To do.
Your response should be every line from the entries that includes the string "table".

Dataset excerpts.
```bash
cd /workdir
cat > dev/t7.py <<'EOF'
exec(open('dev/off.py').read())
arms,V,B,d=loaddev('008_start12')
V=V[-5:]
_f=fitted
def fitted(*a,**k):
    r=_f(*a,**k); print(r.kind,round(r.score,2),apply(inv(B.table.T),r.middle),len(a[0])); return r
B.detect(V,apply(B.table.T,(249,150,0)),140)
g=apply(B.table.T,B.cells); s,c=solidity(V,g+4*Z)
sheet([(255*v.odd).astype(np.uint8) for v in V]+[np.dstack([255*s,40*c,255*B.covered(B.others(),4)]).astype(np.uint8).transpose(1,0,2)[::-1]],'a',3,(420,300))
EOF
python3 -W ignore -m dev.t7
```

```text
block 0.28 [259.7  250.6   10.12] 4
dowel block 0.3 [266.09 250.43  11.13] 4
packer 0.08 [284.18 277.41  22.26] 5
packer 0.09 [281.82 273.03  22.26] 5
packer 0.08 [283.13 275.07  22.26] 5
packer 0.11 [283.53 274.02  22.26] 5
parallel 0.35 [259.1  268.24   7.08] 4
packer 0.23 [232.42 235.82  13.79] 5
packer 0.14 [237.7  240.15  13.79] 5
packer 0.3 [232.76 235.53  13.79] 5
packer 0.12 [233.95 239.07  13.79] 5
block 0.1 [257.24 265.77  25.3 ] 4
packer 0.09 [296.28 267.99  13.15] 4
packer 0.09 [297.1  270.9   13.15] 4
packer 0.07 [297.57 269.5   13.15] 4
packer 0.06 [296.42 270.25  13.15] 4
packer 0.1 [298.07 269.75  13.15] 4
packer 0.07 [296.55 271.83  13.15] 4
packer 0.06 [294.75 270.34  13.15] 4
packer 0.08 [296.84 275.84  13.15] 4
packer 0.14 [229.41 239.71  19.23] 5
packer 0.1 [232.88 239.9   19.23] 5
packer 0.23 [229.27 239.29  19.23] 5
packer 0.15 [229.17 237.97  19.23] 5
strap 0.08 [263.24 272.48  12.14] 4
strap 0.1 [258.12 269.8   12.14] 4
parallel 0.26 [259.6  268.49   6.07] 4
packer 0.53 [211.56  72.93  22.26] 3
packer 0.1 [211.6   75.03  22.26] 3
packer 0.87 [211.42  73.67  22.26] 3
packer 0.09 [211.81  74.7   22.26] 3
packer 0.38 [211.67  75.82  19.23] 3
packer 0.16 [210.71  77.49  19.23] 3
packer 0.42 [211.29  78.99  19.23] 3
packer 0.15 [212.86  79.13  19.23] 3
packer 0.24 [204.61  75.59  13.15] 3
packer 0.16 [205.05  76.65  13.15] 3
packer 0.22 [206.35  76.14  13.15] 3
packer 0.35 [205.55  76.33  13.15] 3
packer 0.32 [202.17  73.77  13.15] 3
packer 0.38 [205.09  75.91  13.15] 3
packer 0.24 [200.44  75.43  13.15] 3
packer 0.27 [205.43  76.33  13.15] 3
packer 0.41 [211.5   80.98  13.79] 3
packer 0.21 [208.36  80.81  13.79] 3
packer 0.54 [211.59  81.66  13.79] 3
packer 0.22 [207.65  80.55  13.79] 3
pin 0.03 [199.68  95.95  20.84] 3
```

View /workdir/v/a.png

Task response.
    r=_f(*a,**k); print(r.kind,round(r.score,2),apply(inv(B.table.T),r.middle),len(a[0])); return r
B.detect(V,apply(B.table.T,(249,150,0)),140)
g=apply(B.table.T,B.cells); s,c=solidity(V,g+4*Z)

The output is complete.